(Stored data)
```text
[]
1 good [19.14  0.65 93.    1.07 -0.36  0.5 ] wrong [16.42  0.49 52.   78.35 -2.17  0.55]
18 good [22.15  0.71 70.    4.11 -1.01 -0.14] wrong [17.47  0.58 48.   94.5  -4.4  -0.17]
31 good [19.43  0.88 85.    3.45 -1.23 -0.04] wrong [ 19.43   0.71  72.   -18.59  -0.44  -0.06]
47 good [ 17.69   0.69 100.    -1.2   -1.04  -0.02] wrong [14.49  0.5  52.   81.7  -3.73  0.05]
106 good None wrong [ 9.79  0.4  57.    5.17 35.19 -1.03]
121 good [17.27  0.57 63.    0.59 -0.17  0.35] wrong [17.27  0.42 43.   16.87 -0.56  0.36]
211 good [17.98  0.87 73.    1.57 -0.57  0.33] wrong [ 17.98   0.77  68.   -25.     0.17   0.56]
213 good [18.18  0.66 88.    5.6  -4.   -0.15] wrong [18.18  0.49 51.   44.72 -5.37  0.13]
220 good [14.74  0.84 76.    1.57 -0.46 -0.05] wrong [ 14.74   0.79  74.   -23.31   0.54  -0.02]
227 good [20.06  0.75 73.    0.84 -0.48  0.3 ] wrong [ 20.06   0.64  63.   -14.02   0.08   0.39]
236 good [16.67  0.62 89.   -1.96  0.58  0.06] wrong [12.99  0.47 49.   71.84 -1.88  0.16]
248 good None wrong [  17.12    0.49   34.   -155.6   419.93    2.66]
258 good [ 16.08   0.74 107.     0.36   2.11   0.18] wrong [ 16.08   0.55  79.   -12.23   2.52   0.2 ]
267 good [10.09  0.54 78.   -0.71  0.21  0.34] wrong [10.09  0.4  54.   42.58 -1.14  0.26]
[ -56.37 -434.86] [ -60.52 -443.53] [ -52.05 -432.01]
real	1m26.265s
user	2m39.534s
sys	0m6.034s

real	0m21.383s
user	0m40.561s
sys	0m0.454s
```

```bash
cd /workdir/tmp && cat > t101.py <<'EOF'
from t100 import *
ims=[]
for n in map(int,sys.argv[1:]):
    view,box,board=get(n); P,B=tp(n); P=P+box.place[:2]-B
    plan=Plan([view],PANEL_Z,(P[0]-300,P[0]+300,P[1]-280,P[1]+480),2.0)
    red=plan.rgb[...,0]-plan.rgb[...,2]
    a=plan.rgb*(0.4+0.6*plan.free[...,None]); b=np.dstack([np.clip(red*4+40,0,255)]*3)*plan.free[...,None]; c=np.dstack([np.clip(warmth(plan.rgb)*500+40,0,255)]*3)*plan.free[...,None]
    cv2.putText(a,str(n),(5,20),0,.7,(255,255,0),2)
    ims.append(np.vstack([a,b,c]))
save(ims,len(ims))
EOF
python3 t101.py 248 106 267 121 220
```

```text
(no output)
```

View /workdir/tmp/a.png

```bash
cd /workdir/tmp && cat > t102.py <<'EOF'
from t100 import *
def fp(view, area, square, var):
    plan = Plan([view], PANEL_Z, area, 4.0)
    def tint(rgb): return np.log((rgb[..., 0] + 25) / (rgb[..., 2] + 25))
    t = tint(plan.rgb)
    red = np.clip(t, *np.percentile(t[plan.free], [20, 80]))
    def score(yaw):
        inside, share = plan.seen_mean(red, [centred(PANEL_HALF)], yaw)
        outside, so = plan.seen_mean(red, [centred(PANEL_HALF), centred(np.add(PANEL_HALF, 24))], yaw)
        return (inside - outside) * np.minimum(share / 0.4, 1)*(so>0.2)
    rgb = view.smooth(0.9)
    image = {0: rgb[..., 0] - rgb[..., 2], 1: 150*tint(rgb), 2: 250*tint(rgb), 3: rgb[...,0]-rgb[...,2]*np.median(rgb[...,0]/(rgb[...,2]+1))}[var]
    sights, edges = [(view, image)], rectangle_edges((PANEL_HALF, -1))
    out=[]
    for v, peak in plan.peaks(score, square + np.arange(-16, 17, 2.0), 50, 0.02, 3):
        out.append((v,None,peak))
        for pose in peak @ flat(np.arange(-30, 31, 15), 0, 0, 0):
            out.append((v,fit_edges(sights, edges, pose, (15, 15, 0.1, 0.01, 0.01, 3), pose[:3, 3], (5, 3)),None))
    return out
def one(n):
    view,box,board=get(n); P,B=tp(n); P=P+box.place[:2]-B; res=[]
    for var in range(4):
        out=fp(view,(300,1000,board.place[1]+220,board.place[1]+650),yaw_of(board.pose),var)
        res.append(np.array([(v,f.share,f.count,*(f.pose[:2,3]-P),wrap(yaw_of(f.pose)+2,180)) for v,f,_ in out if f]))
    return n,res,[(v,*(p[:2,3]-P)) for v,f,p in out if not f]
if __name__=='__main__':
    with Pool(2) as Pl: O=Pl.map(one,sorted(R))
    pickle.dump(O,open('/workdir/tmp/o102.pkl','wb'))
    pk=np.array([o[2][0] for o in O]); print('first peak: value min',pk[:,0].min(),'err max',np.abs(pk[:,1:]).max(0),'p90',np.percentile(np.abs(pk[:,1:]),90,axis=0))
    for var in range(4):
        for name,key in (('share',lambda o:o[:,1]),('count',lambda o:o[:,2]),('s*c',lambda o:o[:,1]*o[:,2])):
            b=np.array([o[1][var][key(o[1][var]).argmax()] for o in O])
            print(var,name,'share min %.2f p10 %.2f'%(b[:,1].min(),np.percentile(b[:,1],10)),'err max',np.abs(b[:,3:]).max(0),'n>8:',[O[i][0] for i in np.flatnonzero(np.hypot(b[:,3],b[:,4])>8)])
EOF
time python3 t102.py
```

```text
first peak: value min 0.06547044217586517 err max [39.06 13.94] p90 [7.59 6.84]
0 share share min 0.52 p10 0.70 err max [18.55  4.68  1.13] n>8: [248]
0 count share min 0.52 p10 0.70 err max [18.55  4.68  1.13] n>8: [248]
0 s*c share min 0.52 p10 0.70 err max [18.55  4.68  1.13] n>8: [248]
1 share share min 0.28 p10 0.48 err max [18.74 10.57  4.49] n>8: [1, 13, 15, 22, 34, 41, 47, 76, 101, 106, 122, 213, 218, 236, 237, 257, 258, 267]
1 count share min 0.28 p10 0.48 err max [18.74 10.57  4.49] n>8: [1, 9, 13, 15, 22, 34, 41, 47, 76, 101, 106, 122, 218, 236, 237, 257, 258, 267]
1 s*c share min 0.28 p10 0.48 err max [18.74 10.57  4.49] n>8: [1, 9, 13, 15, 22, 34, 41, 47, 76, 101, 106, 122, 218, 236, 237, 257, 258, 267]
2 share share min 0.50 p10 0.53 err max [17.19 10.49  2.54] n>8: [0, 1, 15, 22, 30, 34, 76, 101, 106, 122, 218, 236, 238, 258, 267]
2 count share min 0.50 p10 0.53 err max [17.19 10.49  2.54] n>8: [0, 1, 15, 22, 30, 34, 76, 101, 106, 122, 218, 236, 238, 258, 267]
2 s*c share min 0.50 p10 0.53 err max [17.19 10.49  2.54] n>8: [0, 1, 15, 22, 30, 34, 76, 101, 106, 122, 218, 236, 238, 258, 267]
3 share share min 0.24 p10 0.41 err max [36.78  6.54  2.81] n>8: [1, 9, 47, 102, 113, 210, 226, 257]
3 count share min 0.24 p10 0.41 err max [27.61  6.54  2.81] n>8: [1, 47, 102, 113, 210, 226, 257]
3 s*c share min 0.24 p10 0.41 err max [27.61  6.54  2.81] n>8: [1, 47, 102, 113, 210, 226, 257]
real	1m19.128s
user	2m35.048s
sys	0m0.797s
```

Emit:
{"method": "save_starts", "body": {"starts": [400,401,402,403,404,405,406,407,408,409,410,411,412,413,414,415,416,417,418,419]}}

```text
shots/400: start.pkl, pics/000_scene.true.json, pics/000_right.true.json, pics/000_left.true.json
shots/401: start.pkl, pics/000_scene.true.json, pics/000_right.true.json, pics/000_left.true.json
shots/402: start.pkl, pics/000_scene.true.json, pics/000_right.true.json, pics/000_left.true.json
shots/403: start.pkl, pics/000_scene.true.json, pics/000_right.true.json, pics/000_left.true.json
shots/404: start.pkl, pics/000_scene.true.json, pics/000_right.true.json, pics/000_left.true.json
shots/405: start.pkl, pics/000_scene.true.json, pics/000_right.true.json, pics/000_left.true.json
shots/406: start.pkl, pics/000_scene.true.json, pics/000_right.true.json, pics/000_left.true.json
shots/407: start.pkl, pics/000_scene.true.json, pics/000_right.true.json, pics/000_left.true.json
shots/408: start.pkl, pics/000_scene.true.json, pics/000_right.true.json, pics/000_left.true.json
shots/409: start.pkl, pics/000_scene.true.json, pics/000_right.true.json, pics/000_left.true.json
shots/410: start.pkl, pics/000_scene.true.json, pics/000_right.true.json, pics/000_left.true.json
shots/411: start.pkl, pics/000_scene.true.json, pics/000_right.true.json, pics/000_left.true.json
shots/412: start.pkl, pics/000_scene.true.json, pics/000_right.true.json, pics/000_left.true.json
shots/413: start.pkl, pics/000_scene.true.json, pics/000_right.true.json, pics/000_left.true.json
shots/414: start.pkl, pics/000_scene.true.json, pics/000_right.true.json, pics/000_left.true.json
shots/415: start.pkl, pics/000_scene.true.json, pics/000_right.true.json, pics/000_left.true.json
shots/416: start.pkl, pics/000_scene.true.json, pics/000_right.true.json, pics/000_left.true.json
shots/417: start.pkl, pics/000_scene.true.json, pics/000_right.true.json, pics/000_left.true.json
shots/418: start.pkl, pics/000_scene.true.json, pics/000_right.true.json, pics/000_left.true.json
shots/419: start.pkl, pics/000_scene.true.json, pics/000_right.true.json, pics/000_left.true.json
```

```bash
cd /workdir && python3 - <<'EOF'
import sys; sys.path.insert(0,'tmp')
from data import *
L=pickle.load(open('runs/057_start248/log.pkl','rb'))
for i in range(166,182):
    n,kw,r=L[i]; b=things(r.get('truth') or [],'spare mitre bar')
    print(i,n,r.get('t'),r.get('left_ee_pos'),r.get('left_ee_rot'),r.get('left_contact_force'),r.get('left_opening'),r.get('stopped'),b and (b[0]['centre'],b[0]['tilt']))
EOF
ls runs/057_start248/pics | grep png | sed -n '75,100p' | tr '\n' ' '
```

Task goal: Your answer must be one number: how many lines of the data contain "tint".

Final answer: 3